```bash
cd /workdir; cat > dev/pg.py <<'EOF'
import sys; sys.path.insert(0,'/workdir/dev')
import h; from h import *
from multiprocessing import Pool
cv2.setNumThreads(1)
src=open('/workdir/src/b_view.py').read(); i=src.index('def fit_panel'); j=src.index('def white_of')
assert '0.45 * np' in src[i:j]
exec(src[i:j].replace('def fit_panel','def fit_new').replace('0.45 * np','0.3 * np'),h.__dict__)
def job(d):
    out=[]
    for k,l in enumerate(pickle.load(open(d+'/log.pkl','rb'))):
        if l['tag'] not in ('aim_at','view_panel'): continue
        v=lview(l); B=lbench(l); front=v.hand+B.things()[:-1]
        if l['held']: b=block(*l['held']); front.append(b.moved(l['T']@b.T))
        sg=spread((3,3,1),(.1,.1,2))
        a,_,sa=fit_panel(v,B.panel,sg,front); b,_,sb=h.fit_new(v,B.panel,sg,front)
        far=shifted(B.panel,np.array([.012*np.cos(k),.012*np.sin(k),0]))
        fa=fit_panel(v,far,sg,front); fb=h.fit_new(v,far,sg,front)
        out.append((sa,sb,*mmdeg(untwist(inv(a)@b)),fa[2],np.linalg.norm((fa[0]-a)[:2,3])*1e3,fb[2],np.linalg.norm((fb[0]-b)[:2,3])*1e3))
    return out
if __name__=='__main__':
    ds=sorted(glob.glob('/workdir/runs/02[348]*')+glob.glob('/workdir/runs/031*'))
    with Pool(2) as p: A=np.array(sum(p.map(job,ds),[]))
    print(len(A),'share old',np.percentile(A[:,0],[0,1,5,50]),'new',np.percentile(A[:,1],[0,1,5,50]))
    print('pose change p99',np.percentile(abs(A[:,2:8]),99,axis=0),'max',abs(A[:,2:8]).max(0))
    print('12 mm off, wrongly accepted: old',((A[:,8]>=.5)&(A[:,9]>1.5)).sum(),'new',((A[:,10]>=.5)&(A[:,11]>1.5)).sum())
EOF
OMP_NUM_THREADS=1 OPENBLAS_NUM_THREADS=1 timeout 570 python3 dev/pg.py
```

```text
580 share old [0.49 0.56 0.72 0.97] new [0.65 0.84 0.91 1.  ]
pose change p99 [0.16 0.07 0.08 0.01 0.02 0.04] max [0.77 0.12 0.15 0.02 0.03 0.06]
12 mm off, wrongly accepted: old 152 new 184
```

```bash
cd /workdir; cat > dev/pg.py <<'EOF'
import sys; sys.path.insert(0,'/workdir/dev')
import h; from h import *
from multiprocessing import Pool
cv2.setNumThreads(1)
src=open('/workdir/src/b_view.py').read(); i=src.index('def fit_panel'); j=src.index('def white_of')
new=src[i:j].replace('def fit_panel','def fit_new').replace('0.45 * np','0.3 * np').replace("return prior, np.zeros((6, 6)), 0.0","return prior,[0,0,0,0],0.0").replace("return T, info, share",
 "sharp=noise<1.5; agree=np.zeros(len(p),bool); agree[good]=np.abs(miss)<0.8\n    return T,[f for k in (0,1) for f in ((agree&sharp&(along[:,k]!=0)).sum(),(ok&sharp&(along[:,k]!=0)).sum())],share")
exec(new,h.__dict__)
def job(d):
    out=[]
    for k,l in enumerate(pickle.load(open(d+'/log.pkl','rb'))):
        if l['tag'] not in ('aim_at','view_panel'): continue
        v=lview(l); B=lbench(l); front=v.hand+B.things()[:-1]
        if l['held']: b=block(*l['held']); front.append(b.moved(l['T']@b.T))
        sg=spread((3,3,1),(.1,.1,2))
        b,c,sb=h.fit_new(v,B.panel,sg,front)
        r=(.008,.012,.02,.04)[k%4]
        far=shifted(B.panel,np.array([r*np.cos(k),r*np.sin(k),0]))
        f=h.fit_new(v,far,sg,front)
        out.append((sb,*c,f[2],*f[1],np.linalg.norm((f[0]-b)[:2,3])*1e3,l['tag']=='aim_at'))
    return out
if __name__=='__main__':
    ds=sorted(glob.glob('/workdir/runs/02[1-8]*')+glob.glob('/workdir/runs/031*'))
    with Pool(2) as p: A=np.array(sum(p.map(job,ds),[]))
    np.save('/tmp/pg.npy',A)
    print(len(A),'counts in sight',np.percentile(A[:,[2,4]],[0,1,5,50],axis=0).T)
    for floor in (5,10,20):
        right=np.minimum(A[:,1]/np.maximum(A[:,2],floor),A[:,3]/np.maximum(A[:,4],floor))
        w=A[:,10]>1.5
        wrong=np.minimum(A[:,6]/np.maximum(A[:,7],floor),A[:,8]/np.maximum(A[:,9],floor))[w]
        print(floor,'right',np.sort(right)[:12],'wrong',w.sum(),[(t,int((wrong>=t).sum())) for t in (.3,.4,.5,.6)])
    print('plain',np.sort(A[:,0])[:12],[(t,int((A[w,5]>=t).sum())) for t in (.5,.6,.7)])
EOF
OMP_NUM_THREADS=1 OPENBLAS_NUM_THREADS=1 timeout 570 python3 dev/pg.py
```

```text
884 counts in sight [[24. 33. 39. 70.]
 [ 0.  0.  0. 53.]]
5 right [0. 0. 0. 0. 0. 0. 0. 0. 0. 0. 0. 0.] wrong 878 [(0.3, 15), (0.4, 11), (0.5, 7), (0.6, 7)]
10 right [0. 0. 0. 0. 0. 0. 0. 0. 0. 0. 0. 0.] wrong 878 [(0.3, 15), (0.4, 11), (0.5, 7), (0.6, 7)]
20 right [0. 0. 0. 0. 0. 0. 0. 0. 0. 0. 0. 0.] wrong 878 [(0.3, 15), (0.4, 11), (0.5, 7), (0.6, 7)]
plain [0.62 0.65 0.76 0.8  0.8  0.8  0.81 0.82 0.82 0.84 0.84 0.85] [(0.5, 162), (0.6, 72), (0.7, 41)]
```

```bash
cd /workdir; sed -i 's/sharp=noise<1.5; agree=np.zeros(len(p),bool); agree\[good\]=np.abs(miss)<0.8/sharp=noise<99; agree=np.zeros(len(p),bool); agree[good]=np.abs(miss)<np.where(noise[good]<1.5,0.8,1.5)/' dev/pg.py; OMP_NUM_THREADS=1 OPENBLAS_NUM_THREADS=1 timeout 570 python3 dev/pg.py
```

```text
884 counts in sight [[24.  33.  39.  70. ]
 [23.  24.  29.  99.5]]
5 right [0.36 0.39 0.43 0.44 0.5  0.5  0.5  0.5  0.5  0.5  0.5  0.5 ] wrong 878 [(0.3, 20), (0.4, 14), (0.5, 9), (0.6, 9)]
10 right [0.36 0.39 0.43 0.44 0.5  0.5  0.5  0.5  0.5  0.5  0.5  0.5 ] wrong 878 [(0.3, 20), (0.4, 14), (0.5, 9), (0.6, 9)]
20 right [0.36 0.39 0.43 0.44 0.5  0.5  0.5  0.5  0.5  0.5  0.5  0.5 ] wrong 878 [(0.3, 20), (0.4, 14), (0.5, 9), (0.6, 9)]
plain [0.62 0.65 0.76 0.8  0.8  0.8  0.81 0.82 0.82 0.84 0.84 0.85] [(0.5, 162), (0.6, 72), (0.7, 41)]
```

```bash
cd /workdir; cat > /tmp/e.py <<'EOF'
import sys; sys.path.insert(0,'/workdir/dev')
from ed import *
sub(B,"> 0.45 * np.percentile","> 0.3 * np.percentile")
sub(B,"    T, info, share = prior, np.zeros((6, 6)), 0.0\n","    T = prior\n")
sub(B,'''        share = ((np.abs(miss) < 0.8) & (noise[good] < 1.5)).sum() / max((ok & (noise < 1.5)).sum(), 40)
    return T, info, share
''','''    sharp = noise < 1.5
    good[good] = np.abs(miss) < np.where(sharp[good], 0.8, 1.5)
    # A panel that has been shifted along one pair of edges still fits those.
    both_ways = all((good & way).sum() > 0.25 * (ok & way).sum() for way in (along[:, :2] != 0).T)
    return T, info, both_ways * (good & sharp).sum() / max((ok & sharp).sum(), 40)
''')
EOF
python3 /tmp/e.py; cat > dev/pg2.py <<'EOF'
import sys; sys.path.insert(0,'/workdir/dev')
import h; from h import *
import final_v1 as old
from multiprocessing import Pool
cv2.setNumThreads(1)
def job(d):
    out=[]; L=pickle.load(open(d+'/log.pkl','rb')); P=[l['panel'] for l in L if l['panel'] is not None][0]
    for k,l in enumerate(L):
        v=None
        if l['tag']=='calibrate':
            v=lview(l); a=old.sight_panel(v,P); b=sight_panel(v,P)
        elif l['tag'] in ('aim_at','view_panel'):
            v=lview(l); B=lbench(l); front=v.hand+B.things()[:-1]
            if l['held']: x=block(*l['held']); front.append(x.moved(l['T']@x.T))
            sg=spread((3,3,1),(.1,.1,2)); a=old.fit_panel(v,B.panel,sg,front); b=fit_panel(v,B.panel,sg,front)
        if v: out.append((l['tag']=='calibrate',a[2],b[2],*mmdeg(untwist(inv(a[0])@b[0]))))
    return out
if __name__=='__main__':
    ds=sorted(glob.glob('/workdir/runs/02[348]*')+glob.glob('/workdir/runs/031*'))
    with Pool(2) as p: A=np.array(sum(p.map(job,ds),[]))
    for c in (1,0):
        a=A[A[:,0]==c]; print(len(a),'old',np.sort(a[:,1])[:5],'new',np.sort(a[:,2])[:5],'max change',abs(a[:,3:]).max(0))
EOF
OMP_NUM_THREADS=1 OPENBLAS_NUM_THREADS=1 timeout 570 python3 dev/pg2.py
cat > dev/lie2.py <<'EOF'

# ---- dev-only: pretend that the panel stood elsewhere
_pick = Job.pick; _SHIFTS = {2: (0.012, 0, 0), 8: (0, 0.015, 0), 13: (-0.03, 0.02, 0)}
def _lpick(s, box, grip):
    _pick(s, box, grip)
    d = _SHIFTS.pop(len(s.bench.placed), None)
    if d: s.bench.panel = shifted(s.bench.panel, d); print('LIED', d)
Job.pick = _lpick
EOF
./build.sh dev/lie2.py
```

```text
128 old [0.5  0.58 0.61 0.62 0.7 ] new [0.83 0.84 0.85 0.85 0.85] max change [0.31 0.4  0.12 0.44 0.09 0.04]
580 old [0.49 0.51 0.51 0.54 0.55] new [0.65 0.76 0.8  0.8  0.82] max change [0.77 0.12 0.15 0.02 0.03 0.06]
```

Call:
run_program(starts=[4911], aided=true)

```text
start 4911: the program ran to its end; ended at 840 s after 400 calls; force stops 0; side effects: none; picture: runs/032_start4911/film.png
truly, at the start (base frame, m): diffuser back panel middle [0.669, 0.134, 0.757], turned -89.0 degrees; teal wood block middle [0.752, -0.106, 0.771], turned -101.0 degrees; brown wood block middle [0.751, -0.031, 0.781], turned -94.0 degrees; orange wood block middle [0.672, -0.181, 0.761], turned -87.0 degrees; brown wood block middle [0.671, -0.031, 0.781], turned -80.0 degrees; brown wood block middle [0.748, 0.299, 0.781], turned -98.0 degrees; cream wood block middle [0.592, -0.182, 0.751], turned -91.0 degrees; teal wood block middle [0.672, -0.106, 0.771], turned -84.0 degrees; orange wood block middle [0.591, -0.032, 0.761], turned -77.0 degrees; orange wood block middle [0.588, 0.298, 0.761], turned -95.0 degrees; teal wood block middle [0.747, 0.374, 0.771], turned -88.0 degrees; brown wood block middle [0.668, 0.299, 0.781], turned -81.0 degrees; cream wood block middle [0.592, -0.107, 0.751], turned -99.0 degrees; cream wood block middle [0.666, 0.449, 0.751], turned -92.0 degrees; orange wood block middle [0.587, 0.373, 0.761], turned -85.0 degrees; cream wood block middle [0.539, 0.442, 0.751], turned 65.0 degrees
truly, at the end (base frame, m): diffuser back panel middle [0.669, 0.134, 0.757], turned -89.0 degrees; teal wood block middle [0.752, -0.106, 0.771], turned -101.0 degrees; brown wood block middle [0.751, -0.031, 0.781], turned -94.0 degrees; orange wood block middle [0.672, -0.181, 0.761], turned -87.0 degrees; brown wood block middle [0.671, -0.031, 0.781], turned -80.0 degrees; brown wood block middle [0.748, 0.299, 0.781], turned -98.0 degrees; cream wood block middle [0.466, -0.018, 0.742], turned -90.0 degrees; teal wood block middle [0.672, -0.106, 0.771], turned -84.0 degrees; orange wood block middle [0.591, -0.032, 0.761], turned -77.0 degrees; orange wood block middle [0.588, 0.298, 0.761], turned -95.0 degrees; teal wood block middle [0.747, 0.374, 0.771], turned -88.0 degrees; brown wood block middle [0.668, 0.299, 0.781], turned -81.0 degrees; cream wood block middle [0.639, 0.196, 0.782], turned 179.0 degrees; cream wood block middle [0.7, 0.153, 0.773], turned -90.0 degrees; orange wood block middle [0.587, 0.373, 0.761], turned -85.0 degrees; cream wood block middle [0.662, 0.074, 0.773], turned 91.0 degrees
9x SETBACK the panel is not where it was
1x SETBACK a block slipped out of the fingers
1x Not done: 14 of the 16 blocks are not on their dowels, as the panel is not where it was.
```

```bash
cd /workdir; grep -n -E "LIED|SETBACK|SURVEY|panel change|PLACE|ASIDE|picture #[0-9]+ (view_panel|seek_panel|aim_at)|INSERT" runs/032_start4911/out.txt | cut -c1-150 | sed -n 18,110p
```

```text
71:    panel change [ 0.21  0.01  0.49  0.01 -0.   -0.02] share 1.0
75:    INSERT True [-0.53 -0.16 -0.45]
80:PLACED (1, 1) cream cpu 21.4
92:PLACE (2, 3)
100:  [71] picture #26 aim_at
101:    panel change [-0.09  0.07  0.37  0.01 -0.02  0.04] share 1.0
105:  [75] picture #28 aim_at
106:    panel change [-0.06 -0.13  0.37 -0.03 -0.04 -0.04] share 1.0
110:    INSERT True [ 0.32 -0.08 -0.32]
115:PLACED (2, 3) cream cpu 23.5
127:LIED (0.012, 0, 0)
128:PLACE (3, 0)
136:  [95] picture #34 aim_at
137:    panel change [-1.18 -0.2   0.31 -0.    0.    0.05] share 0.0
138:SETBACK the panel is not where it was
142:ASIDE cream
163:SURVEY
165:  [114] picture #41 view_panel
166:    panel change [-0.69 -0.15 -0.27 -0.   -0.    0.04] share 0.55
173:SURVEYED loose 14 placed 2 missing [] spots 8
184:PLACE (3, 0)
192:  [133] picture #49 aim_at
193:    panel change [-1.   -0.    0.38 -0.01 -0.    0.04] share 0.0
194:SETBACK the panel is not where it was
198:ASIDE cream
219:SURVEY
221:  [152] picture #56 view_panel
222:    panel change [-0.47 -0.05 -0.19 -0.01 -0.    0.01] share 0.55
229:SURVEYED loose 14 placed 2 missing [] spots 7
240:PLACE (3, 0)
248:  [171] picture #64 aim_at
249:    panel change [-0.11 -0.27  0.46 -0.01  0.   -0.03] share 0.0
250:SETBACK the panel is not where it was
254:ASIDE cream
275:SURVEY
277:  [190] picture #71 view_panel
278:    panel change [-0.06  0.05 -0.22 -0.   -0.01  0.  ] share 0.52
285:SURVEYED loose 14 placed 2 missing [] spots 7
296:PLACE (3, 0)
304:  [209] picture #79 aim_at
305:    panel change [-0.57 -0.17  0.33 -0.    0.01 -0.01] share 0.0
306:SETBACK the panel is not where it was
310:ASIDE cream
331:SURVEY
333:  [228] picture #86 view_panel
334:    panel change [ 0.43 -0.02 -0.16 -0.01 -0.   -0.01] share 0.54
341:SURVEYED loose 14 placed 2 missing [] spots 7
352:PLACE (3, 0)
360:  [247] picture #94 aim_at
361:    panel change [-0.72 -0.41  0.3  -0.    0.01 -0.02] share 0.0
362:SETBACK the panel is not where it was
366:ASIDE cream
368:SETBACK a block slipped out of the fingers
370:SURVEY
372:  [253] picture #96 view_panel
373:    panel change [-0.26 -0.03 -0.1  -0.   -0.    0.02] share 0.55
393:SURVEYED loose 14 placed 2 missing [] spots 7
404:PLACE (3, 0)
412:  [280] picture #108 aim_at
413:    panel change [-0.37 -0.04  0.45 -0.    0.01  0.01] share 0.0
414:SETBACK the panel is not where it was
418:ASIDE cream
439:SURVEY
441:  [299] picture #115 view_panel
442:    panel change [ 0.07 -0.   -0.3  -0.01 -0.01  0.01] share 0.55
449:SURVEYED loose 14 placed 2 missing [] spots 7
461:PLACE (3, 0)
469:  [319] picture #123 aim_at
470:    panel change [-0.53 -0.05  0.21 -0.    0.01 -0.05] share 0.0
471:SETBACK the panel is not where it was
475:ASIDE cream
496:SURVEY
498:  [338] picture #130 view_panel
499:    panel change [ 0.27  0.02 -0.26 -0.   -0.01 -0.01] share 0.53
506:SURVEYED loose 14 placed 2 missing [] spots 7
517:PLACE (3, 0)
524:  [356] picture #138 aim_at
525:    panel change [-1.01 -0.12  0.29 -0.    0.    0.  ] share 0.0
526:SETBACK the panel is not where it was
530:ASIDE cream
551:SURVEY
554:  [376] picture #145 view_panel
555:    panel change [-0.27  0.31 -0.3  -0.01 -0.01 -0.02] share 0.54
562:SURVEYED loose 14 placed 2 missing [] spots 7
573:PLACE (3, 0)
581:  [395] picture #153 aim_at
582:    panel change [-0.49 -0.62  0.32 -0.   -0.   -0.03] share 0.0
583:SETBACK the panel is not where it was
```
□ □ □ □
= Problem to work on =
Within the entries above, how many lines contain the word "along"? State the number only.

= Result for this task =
3